Je m’explique : si un jeune passe dans un corridor et se fait bousculer par un élève plus vieux, nous ne sommes pas nécessairement en face d’une situation d’intimidation. D’ailleurs, pour l’instant, nous sommes très loin de pouvoir qualifier l’élève plus vieux d’intimidateur. Alors, comment identifier clairement l’intimidation par rapport aux autres situations violentes pouvant se produire à l’école? Tout d’abord, dans l’intimidation, il y a un rapport de pouvoir. En fait, quelqu’un a du pouvoir sur un autre, et il en abuse. On retrouve donc un agresseur qui profite de son pouvoir pour faire du mal à une victime. Ensuite, il faut que l’agresseur agisse volontairement et à répétition dans le but de faire du mal à cette victime en particulier. C’est ici, selon moi, que le conflit ou l’accrochage se distinguent de l’intimidation. L’agresseur désire prendre « contrôle » de la vie de la victime en répétant des actions qui retirent du pouvoir à la victime. L’intimidation ne se limite donc pas au simple conflit de corridor ni aux accrochages quotidiens qu’on retrouve dans la jungle scolaire! Il s’agit réellement d’une menace constante et volontaire que laisse planer une personne ou un groupe sur une autre.

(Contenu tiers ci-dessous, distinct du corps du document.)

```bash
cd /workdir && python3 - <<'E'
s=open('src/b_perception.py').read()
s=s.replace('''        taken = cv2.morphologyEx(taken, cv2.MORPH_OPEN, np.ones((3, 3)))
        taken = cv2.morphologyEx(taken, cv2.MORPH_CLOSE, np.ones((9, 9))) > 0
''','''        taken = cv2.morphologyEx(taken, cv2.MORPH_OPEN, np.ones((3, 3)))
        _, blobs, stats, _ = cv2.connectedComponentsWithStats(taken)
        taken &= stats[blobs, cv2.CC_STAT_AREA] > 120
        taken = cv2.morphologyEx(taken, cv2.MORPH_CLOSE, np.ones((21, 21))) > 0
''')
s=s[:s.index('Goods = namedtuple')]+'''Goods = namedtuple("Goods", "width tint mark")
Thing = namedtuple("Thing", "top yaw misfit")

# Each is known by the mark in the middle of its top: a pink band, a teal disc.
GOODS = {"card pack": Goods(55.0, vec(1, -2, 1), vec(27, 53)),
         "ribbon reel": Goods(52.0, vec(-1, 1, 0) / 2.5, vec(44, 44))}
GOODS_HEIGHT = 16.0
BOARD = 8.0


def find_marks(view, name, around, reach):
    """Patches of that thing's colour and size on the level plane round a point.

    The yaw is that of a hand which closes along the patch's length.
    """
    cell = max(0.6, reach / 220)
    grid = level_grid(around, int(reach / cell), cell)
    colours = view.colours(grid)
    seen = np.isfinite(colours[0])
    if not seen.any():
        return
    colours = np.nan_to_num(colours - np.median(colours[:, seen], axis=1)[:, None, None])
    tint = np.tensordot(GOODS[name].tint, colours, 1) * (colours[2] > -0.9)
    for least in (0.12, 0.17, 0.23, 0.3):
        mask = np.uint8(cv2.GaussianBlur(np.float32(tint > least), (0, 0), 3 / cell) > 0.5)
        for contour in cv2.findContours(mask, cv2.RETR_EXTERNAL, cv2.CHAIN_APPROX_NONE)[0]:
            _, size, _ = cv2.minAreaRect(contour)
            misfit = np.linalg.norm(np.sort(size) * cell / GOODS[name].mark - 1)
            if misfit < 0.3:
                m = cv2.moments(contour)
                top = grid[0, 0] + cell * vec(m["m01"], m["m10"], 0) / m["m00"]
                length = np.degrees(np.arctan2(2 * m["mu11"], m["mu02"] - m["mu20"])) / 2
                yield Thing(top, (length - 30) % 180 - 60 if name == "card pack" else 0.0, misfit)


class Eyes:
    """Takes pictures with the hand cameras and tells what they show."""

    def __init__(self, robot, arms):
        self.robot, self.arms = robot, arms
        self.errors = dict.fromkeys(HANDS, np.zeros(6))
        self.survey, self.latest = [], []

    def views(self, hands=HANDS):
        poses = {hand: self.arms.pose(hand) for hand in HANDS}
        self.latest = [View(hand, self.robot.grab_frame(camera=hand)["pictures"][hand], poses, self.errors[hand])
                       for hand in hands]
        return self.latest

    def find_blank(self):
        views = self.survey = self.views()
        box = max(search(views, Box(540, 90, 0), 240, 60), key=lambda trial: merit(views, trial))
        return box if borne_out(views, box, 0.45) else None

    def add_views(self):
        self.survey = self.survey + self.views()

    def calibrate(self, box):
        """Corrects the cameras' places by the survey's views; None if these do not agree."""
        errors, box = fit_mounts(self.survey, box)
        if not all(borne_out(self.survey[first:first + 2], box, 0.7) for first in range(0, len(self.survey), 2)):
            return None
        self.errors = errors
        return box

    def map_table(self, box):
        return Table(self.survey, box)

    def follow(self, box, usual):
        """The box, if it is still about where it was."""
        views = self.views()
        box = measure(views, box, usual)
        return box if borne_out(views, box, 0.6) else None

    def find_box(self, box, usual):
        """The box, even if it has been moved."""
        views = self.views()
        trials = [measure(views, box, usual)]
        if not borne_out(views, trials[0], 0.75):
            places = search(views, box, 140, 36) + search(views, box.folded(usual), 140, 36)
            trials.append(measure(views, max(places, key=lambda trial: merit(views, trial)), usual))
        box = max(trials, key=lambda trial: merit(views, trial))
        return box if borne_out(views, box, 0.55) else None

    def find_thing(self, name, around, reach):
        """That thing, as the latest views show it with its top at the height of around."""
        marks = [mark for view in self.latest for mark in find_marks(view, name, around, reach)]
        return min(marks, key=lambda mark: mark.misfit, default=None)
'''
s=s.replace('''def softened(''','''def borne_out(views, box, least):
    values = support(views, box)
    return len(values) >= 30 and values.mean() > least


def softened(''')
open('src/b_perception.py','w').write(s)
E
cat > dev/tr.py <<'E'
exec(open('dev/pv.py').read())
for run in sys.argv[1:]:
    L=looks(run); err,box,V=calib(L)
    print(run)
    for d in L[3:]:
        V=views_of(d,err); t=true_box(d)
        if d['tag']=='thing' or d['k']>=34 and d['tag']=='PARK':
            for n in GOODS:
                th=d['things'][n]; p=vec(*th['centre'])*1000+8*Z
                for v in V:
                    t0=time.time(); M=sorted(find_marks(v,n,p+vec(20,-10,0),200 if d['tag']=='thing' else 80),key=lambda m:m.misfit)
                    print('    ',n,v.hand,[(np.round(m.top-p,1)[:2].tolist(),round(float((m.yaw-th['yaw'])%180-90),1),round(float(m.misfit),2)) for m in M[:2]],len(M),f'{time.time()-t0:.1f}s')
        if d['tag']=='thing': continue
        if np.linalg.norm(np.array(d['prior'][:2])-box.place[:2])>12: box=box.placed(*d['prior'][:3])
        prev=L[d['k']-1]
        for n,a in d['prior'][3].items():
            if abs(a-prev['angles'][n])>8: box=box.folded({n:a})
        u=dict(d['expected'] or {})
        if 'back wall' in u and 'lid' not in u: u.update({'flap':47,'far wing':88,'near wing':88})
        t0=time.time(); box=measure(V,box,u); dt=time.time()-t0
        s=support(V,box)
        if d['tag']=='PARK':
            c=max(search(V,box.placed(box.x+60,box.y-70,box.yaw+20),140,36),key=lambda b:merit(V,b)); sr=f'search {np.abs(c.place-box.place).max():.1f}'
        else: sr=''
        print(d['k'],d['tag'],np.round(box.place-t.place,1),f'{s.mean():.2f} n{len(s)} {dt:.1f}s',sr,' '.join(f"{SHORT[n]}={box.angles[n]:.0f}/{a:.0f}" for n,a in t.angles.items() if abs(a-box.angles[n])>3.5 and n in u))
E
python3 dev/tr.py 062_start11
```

Si je tiens tant à préciser la vraie nature de l’intimidation, ce n’est pas pour retirer de l’importance à ce problème, mais parce que je vois de plus en plus de personnes s’inquiéter lorsque leur enfant leur dit qu’il a été victime d’intimidation alors qu’un autre a ri de lui pour une raison anodine. La couverture médiatique rend le problème tellement grand et terrible qu’on dirait qu’aussitôt qu’on entend le mot « intimidation », on a l’impression que la personne vit quelque chose de terrible en permanence. D’un autre côté, il y a ceux qui sont tannés d’en entendre parler. Combien de fois ai-je entendu : « Il n’y a rien là . Il y en a toujours eu et il va toujours y en avoir. C’est normal, ce sont des jeunes! » L’intimidation et les autres formes de violence à l’école (et même dans les autres milieux…) sont quelque chose d’important et de grave. Il y a de réelles conséquences à prévoir tant pour la personne qui la vit que pour le milieu scolaire en entier. Mais est-il possible d’arrêter de crier au loup dès qu’un enfant revient de l’école avec une histoire de chicane entre amis?